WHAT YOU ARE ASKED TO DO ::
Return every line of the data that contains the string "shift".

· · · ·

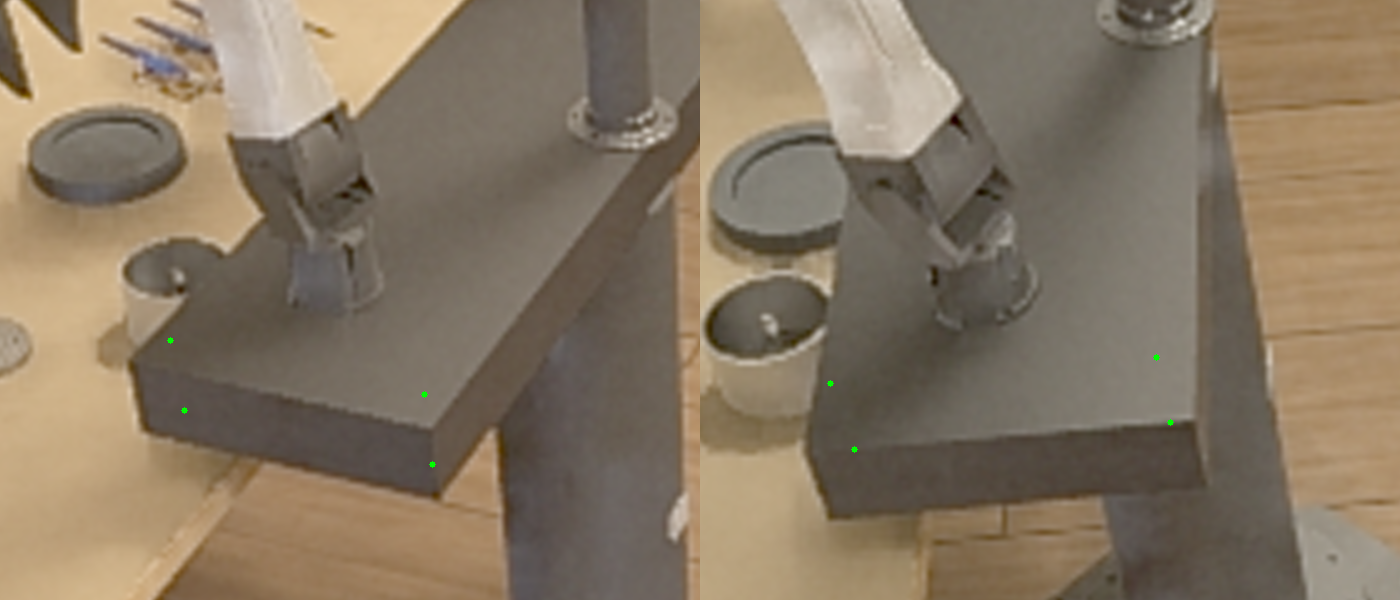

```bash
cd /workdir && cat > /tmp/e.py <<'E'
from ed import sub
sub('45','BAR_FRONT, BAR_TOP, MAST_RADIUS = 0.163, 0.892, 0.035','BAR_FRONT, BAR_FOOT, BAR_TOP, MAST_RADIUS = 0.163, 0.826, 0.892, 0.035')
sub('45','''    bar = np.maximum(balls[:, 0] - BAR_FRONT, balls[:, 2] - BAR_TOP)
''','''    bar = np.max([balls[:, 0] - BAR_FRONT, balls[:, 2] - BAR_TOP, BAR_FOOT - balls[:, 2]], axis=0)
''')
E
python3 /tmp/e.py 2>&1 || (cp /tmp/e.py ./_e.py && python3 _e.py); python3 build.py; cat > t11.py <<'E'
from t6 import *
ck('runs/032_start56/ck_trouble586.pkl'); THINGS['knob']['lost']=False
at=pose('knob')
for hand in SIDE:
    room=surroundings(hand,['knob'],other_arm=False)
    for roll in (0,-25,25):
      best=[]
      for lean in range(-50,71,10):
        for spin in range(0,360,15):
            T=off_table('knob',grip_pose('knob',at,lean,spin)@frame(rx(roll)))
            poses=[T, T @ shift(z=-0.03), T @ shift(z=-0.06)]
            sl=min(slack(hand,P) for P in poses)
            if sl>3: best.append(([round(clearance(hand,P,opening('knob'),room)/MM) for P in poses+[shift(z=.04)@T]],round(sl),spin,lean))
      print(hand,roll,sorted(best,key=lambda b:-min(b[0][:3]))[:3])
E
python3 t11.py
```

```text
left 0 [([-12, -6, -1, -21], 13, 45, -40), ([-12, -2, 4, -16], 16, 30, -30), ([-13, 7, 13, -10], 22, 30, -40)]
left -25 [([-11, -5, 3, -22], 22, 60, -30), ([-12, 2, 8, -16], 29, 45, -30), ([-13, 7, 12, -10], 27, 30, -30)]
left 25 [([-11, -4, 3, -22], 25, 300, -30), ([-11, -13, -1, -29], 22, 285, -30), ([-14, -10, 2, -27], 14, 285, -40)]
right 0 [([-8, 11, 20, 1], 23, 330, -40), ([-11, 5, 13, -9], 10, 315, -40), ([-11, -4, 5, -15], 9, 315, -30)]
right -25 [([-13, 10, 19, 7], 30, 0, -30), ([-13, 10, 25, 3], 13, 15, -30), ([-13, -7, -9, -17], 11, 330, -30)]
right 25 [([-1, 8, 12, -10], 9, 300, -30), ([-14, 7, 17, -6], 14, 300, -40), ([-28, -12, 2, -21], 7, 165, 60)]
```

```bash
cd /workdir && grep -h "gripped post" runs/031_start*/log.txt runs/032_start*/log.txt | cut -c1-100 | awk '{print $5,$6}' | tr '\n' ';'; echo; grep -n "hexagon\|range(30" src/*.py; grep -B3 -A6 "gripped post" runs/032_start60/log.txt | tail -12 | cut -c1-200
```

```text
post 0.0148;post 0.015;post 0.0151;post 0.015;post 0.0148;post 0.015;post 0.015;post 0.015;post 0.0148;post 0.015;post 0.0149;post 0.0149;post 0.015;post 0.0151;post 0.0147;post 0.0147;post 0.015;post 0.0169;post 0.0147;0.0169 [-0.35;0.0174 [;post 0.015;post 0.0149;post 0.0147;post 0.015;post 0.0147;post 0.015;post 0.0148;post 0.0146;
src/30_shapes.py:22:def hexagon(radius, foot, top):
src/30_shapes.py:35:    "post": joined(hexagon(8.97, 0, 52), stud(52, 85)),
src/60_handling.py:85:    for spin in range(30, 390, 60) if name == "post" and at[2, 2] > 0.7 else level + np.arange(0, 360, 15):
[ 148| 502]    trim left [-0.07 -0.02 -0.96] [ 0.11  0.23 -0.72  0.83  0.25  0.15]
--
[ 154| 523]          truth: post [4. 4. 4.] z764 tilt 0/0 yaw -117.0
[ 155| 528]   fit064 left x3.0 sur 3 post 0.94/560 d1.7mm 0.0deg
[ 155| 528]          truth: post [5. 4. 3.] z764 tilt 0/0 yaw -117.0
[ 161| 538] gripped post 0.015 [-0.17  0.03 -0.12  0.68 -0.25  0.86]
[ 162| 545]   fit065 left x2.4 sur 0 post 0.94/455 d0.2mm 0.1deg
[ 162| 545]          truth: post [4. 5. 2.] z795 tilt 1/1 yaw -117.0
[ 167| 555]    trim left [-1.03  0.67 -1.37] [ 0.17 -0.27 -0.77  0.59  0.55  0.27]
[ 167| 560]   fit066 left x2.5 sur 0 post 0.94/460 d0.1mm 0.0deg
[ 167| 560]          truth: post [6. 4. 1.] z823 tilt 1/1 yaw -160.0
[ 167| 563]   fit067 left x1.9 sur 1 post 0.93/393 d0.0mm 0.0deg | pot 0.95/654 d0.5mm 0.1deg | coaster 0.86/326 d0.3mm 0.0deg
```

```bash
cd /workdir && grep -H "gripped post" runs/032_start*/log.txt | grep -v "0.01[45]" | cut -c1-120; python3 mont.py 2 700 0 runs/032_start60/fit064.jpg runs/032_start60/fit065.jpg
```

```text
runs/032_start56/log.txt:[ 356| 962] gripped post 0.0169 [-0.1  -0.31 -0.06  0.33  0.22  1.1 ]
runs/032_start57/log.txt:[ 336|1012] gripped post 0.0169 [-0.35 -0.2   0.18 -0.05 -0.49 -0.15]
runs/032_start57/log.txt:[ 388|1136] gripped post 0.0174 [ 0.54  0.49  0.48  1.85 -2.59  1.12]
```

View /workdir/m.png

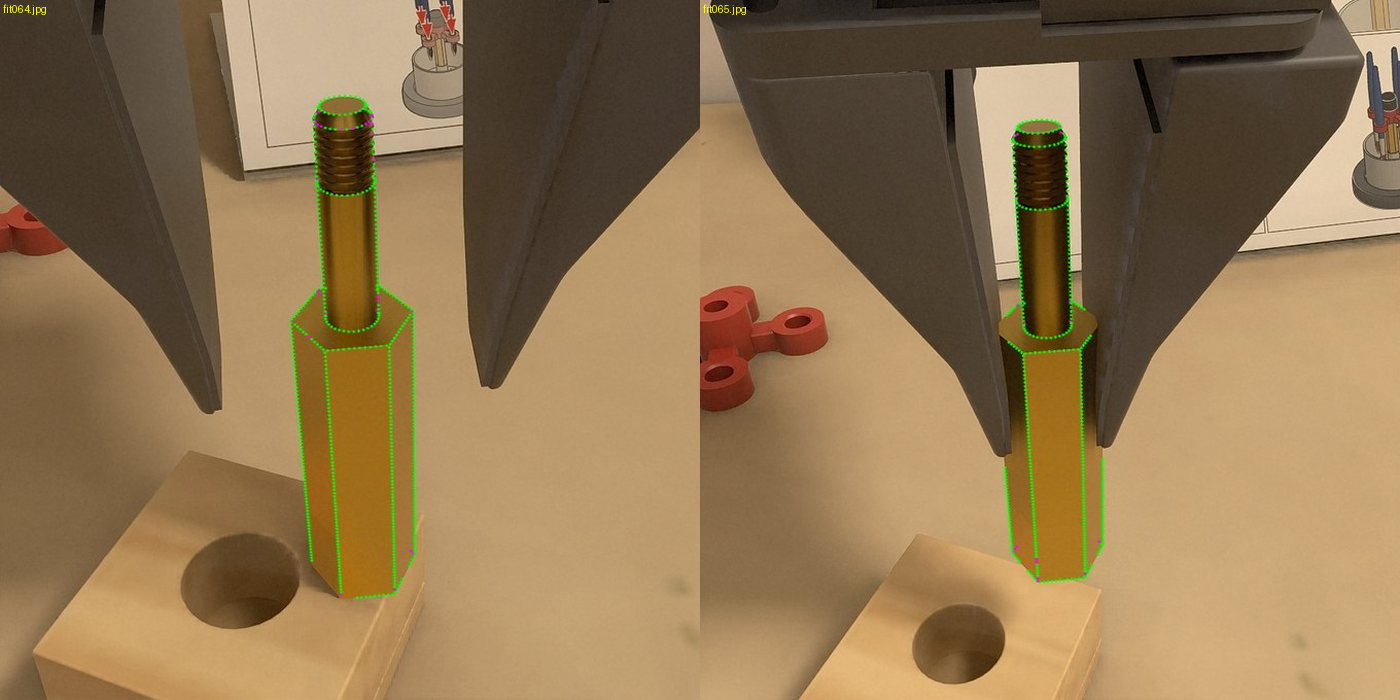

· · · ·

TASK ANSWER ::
            poses=[T, T @ shift(z=-0.03), T @ shift(z=-0.06)]
            if sl>3: best.append(([round(clearance(hand,P,opening('knob'),room)/MM) for P in poses+[shift(z=.04)@T]],round(sl),spin,lean))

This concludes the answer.